Ich liebe es, Sesambällchen zu essen.
Wie macht man große, hohle Sesambällchen?
Zutaten
Schritte
Zuerst den Zucker ins lauwarme Wasser geben und mit Stäbchen umrühren, bis der Zucker vollständig aufgelöst ist und Zuckerwasser entsteht.
Das Zuckerwasser in das Klebreismehl geben.
Mit Stäbchen umrühren, um das Wasser mit dem Klebreismehl zu vermischen.
Dann den Teig mit der Hand kneten. Es handelt sich um einen weichen Teig. Falls er trocken erscheint, kann etwas Wasser hinzugefügt werden, aber nicht zu viel, um ihn nicht zu flüssig zu machen. Es ist nicht nötig, ihn wie Brotteig zu kneten, sondern nur so lange, bis ein gleichmäßiger Teig entsteht.
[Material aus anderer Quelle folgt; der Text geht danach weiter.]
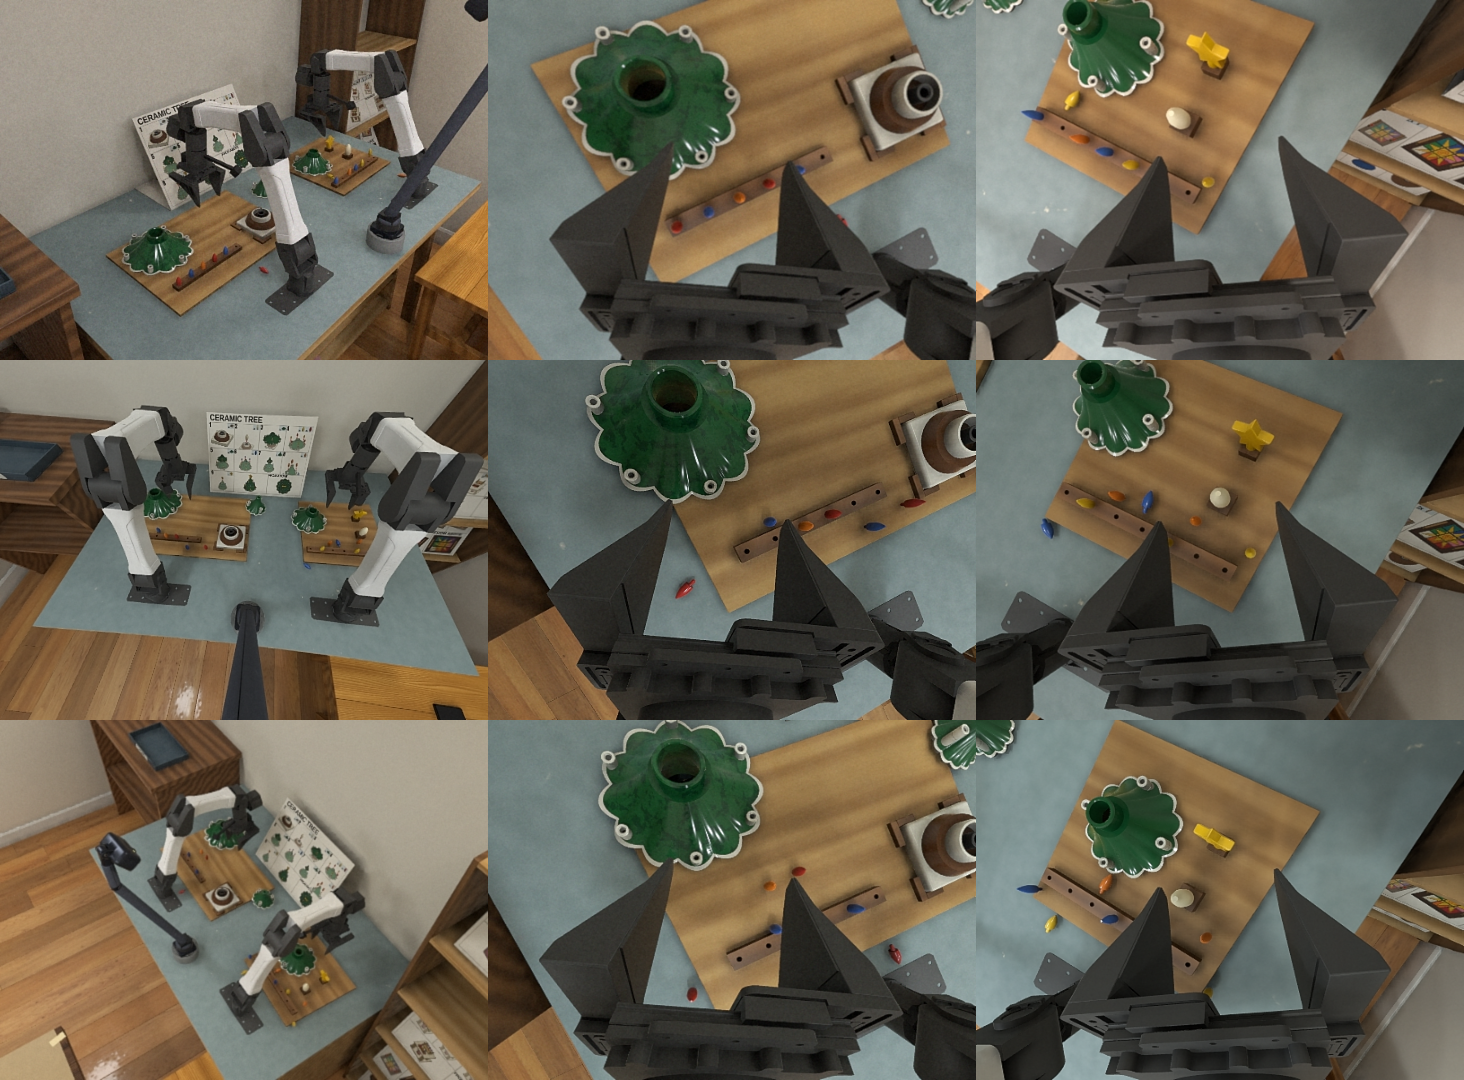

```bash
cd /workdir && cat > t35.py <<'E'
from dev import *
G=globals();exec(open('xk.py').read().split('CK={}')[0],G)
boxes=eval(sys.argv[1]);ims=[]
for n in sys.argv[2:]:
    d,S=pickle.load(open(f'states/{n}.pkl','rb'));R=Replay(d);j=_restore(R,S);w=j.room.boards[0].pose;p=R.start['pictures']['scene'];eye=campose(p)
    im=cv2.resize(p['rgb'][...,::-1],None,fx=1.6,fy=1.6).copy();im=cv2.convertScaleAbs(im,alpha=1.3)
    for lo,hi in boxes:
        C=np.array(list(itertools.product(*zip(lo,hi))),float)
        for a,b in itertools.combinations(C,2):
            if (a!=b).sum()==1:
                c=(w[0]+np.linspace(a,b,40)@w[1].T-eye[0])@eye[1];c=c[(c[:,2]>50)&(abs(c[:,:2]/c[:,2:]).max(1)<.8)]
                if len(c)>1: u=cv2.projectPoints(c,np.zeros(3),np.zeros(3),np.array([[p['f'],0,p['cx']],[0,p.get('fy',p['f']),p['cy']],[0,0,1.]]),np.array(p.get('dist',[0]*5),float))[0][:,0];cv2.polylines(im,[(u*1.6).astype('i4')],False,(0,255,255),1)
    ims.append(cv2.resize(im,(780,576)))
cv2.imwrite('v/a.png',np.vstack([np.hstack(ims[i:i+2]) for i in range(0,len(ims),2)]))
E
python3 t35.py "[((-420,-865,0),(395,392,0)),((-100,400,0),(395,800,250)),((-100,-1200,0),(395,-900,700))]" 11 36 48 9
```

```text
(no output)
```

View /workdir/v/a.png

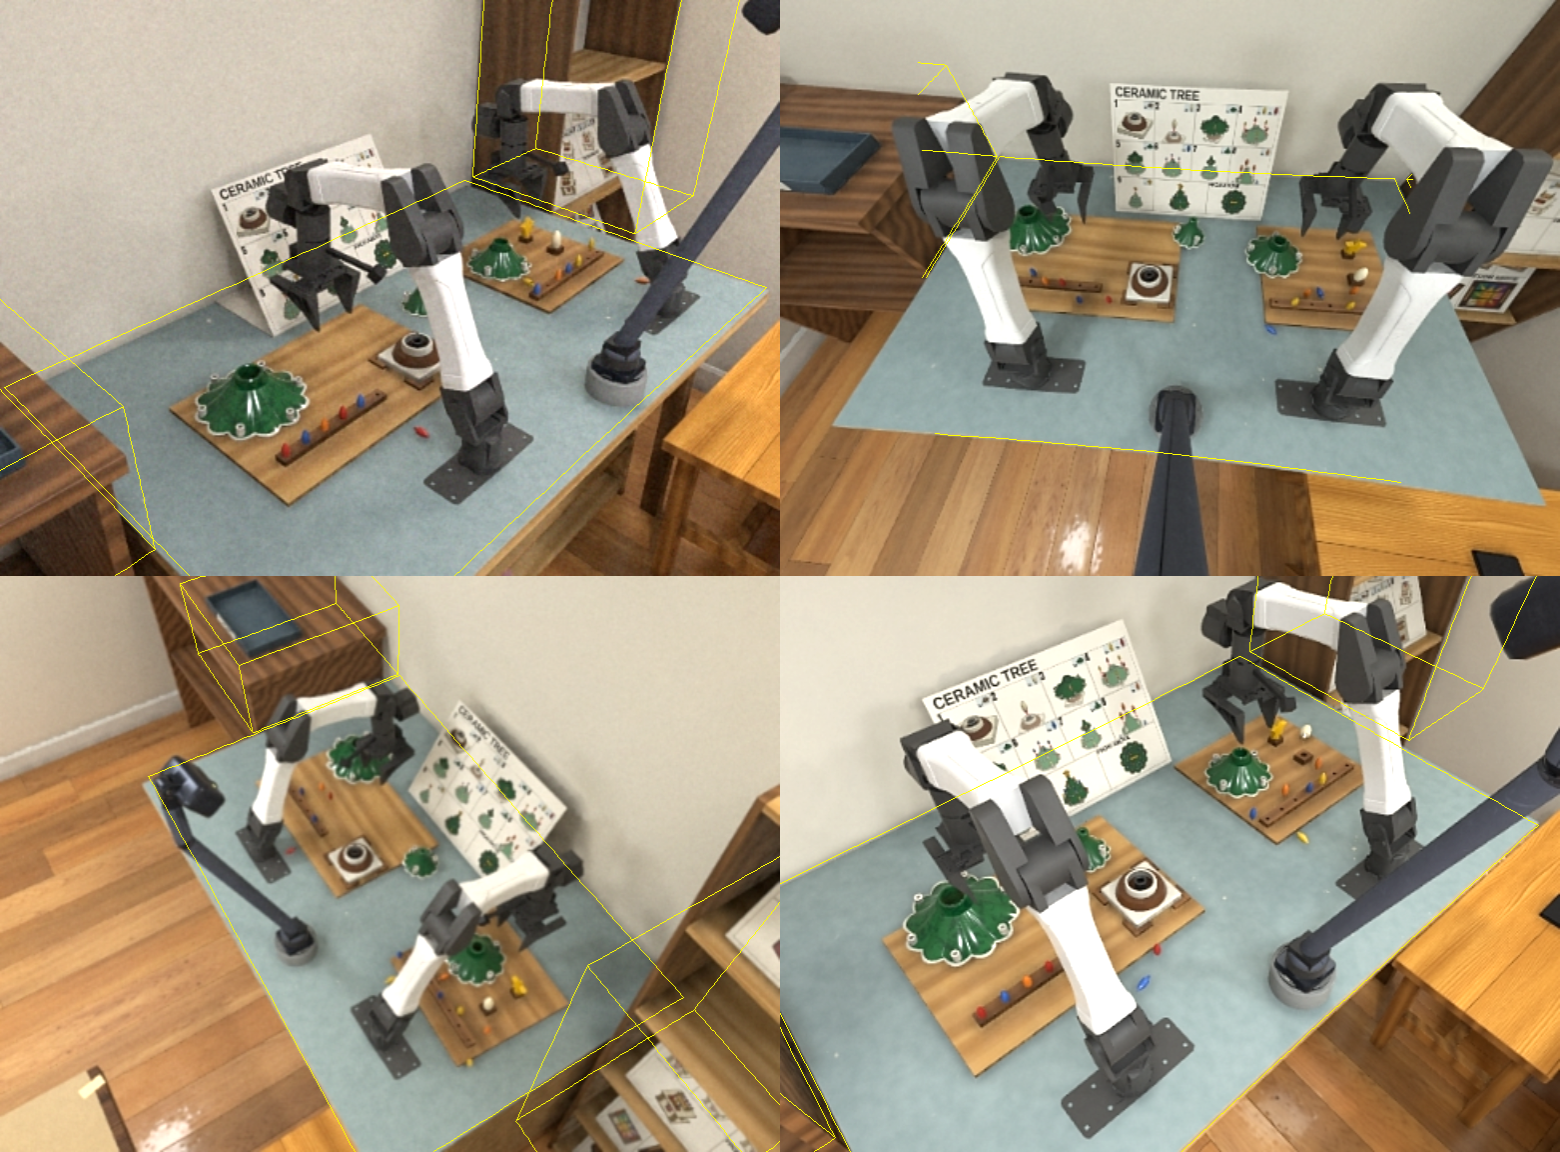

Den Teig in kleine Kugeln von etwa 20g aufteilen und zu Kugeln rollen (man kann auf Wunsch auch rote Bohnenpaste in die Kugeln geben, um gefüllte Sesambällchen zu machen).
Die Teigkugeln in Wasser tauchen und anschließend in Sesamsamen rollen, sodass die Oberfläche gleichmäßig bedeckt ist (das Wasser hilft den Sesamsamen, besser zu haften und reduziert das Ablösen).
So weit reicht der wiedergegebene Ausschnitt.